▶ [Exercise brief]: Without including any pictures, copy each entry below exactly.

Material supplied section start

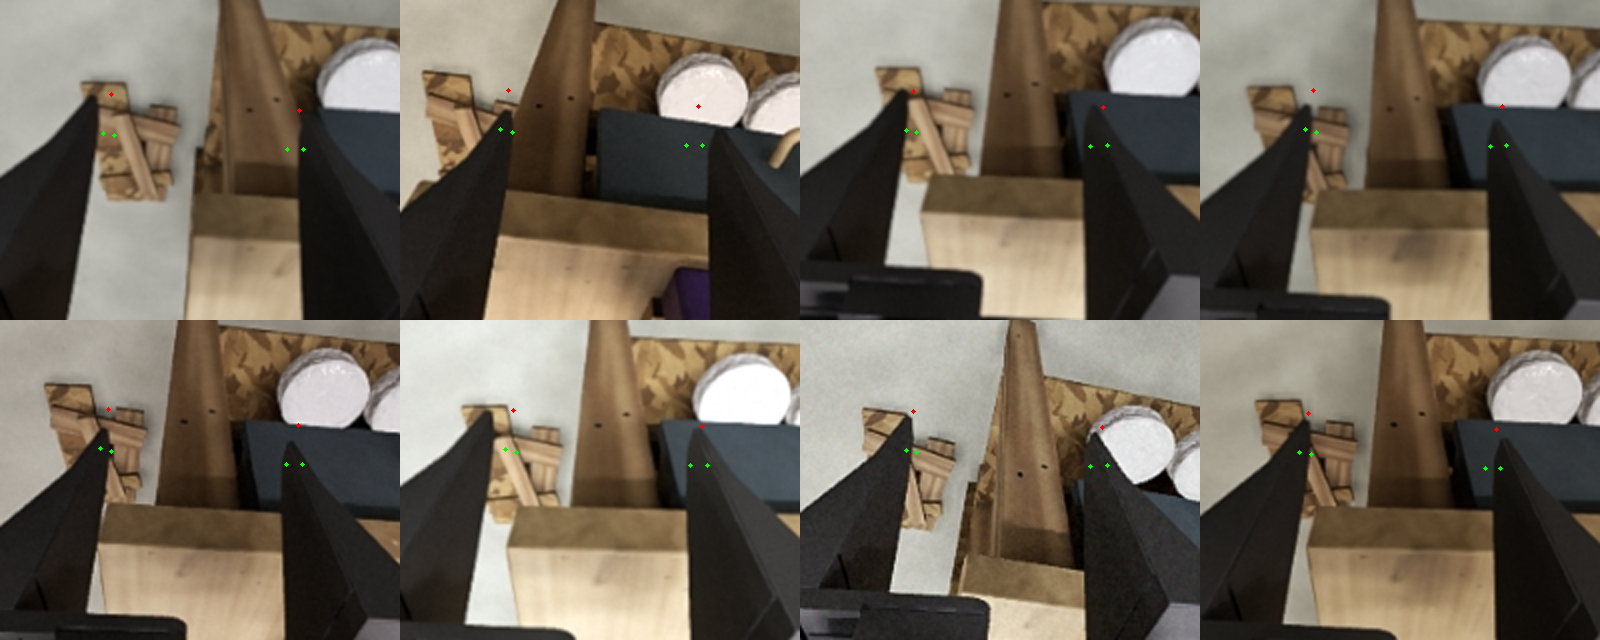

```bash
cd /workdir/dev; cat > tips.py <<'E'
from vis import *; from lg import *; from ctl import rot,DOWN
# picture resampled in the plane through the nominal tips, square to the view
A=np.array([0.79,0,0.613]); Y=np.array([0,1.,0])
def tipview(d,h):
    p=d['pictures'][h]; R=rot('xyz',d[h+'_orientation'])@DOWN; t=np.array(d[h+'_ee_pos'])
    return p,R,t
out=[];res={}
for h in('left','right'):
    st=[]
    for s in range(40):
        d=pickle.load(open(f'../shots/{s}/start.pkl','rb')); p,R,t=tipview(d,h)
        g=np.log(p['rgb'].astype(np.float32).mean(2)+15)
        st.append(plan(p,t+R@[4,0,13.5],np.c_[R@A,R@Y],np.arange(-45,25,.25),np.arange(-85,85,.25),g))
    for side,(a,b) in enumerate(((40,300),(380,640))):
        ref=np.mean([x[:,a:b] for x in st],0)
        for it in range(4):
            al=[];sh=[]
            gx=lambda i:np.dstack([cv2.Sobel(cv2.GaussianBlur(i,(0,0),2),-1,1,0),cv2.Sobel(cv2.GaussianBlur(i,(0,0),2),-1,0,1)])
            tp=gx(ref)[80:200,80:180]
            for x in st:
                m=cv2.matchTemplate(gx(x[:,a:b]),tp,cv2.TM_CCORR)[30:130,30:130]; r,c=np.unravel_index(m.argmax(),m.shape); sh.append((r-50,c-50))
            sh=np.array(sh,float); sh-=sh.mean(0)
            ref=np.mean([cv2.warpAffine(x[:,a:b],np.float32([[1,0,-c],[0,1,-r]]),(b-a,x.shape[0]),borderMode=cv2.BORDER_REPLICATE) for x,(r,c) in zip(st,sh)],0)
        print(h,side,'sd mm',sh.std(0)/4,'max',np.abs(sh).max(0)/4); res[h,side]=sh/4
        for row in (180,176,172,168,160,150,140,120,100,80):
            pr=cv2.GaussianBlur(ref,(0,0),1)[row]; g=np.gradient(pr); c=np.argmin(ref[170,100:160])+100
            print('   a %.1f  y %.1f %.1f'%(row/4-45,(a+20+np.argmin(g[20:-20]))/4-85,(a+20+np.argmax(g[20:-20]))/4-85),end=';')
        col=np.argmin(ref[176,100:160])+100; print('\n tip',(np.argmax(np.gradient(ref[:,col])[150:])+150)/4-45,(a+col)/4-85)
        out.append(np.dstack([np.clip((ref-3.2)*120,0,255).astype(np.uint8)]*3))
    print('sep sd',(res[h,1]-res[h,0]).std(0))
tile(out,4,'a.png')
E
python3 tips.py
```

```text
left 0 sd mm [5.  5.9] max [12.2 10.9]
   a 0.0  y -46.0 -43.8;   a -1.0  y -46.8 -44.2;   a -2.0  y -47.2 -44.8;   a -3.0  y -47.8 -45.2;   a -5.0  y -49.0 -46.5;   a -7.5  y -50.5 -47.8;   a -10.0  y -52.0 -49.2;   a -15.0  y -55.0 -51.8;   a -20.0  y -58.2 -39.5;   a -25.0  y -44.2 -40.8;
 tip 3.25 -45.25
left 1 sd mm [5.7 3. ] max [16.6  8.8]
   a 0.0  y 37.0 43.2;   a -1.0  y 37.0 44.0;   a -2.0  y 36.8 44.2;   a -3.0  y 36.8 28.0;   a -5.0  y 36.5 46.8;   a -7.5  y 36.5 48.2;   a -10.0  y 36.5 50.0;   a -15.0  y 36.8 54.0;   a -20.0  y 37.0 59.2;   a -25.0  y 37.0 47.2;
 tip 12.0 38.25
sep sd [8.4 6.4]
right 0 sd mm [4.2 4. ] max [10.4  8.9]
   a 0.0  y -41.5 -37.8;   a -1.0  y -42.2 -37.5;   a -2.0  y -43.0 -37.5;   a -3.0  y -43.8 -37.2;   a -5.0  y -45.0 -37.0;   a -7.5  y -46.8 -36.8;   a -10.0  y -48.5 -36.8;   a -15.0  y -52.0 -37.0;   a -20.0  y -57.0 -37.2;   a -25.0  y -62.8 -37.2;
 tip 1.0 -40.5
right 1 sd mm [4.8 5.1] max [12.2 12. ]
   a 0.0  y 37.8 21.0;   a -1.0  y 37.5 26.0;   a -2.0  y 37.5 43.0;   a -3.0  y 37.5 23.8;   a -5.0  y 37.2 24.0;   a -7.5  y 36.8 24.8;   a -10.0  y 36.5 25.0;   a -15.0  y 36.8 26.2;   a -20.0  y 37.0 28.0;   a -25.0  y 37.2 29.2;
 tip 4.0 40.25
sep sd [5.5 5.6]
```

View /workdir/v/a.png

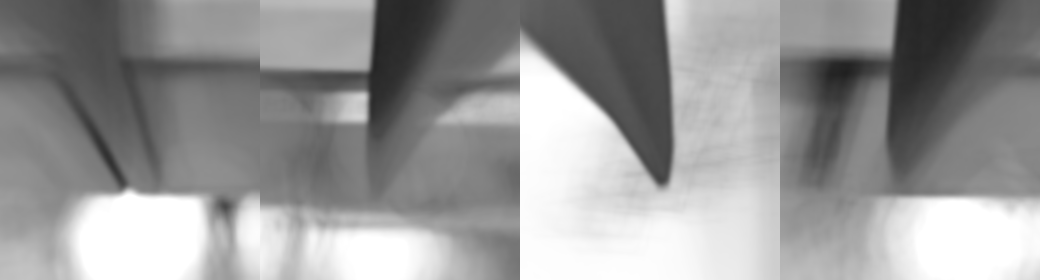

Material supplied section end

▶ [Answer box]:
```bash
cd /workdir/dev; cat > tips.py <<'E'
from vis import *; from lg import *; from ctl import rot,DOWN
# picture resampled in the plane through the nominal tips, square to the view
A=np.array([0.79,0,0.613]); Y=np.array([0,1.,0])
def tipview(d,h):
    p=d['pictures'][h]; R=rot('xyz',d[h+'_orientation'])@DOWN; t=np.array(d[h+'_ee_pos'])
    return p,R,t
out=[];res={}
for h in('left','right'):
    st=[]
    for s in range(40):
        d=pickle.load(open(f'../shots/{s}/start.pkl','rb')); p,R,t=tipview(d,h)
        g=np.log(p['rgb'].astype(np.float32).mean(2)+15)
        st.append(plan(p,t+R@[4,0,13.5],np.c_[R@A,R@Y],np.arange(-45,25,.25),np.arange(-85,85,.25),g))
    for side,(a,b) in enumerate(((40,300),(380,640))):
        ref=np.mean([x[:,a:b] for x in st],0)
        for it in range(4):
            al=[];sh=[]
            gx=lambda i:np.dstack([cv2.Sobel(cv2.GaussianBlur(i,(0,0),2),-1,1,0),cv2.Sobel(cv2.GaussianBlur(i,(0,0),2),-1,0,1)])
            tp=gx(ref)[80:200,80:180]
            for x in st:
                m=cv2.matchTemplate(gx(x[:,a:b]),tp,cv2.TM_CCORR)[30:130,30:130]; r,c=np.unravel_index(m.argmax(),m.shape); sh.append((r-50,c-50))
            sh=np.array(sh,float); sh-=sh.mean(0)
            ref=np.mean([cv2.warpAffine(x[:,a:b],np.float32([[1,0,-c],[0,1,-r]]),(b-a,x.shape[0]),borderMode=cv2.BORDER_REPLICATE) for x,(r,c) in zip(st,sh)],0)
        print(h,side,'sd mm',sh.std(0)/4,'max',np.abs(sh).max(0)/4); res[h,side]=sh/4
        for row in (180,176,172,168,160,150,140,120,100,80):
            pr=cv2.GaussianBlur(ref,(0,0),1)[row]; g=np.gradient(pr); c=np.argmin(ref[170,100:160])+100
            print('   a %.1f  y %.1f %.1f'%(row/4-45,(a+20+np.argmin(g[20:-20]))/4-85,(a+20+np.argmax(g[20:-20]))/4-85),end=';')
        col=np.argmin(ref[176,100:160])+100; print('\n tip',(np.argmax(np.gradient(ref[:,col])[150:])+150)/4-45,(a+col)/4-85)
        out.append(np.dstack([np.clip((ref-3.2)*120,0,255).astype(np.uint8)]*3))
    print('sep sd',(res[h,1]-res[h,0]).std(0))
tile(out,4,'a.png')
E
python3 tips.py
```

```text
left 0 sd mm [5.  5.9] max [12.2 10.9]
   a 0.0  y -46.0 -43.8;   a -1.0  y -46.8 -44.2;   a -2.0  y -47.2 -44.8;   a -3.0  y -47.8 -45.2;   a -5.0  y -49.0 -46.5;   a -7.5  y -50.5 -47.8;   a -10.0  y -52.0 -49.2;   a -15.0  y -55.0 -51.8;   a -20.0  y -58.2 -39.5;   a -25.0  y -44.2 -40.8;
 tip 3.25 -45.25
left 1 sd mm [5.7 3. ] max [16.6  8.8]
   a 0.0  y 37.0 43.2;   a -1.0  y 37.0 44.0;   a -2.0  y 36.8 44.2;   a -3.0  y 36.8 28.0;   a -5.0  y 36.5 46.8;   a -7.5  y 36.5 48.2;   a -10.0  y 36.5 50.0;   a -15.0  y 36.8 54.0;   a -20.0  y 37.0 59.2;   a -25.0  y 37.0 47.2;
 tip 12.0 38.25
sep sd [8.4 6.4]
right 0 sd mm [4.2 4. ] max [10.4  8.9]
   a 0.0  y -41.5 -37.8;   a -1.0  y -42.2 -37.5;   a -2.0  y -43.0 -37.5;   a -3.0  y -43.8 -37.2;   a -5.0  y -45.0 -37.0;   a -7.5  y -46.8 -36.8;   a -10.0  y -48.5 -36.8;   a -15.0  y -52.0 -37.0;   a -20.0  y -57.0 -37.2;   a -25.0  y -62.8 -37.2;
 tip 1.0 -40.5
right 1 sd mm [4.8 5.1] max [12.2 12. ]
   a 0.0  y 37.8 21.0;   a -1.0  y 37.5 26.0;   a -2.0  y 37.5 43.0;   a -3.0  y 37.5 23.8;   a -5.0  y 37.2 24.0;   a -7.5  y 36.8 24.8;   a -10.0  y 36.5 25.0;   a -15.0  y 36.8 26.2;   a -20.0  y 37.0 28.0;   a -25.0  y 37.2 29.2;
 tip 4.0 40.25
sep sd [5.5 5.6]
```

View /workdir/v/a.png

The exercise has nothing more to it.